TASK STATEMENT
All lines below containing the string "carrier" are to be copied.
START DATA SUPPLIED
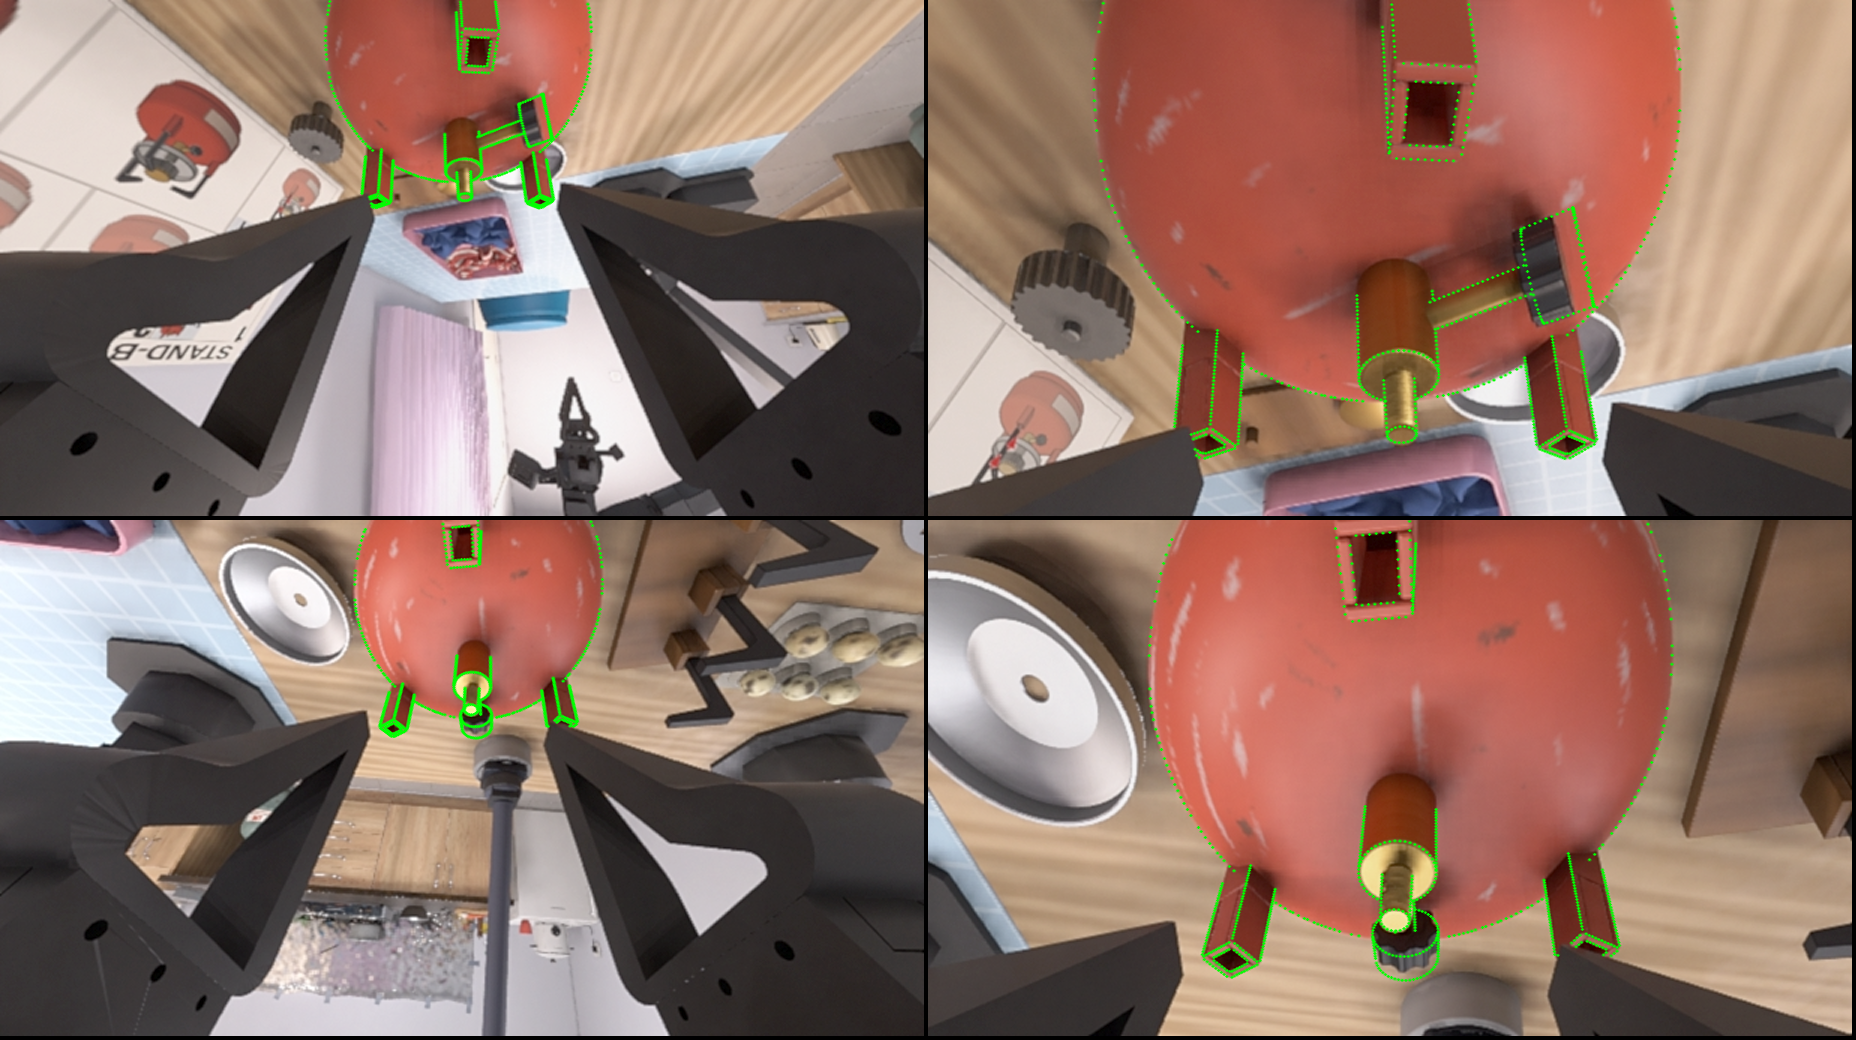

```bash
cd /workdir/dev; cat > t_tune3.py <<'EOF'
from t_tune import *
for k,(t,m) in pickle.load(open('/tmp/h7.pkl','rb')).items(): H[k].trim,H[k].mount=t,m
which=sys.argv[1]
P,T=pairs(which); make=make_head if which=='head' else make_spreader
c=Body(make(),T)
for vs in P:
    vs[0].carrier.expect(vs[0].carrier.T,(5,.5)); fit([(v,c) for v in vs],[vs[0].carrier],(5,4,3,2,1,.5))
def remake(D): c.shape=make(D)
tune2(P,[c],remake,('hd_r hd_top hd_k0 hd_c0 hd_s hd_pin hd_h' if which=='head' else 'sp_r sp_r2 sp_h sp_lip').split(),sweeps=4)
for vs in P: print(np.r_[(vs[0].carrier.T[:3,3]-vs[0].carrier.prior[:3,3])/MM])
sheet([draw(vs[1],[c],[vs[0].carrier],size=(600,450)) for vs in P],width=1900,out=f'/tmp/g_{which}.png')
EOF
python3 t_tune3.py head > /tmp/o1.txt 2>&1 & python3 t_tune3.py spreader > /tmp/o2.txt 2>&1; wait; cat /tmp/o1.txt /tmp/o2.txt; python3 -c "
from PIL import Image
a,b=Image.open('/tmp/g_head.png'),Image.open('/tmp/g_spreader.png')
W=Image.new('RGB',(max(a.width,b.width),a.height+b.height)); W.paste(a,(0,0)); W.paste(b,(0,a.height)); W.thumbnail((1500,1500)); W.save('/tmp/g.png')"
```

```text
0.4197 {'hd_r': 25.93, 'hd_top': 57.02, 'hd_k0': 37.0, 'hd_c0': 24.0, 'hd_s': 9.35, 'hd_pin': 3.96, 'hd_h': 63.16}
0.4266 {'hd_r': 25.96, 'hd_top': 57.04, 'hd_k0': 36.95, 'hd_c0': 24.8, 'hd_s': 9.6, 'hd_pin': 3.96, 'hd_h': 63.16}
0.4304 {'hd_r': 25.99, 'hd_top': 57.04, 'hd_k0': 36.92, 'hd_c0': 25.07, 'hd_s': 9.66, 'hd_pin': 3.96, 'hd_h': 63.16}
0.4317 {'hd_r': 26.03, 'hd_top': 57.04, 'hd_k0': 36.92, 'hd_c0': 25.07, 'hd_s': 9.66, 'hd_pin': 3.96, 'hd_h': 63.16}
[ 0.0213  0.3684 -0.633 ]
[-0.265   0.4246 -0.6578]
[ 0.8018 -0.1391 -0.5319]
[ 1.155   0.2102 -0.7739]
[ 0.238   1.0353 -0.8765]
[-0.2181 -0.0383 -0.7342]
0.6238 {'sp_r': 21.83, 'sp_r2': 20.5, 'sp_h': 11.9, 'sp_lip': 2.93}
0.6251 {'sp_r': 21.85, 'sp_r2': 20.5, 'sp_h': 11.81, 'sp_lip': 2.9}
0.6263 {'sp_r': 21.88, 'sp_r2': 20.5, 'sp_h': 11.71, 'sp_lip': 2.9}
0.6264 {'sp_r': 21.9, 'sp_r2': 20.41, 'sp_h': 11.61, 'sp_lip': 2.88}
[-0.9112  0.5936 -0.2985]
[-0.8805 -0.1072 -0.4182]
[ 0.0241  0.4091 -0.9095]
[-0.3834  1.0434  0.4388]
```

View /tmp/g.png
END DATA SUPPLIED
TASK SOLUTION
    vs[0].carrier.expect(vs[0].carrier.T,(5,.5)); fit([(v,c) for v in vs],[vs[0].carrier],(5,4,3,2,1,.5))
for vs in P: print(np.r_[(vs[0].carrier.T[:3,3]-vs[0].carrier.prior[:3,3])/MM])
sheet([draw(vs[1],[c],[vs[0].carrier],size=(600,450)) for vs in P],width=1900,out=f'/tmp/g_{which}.png')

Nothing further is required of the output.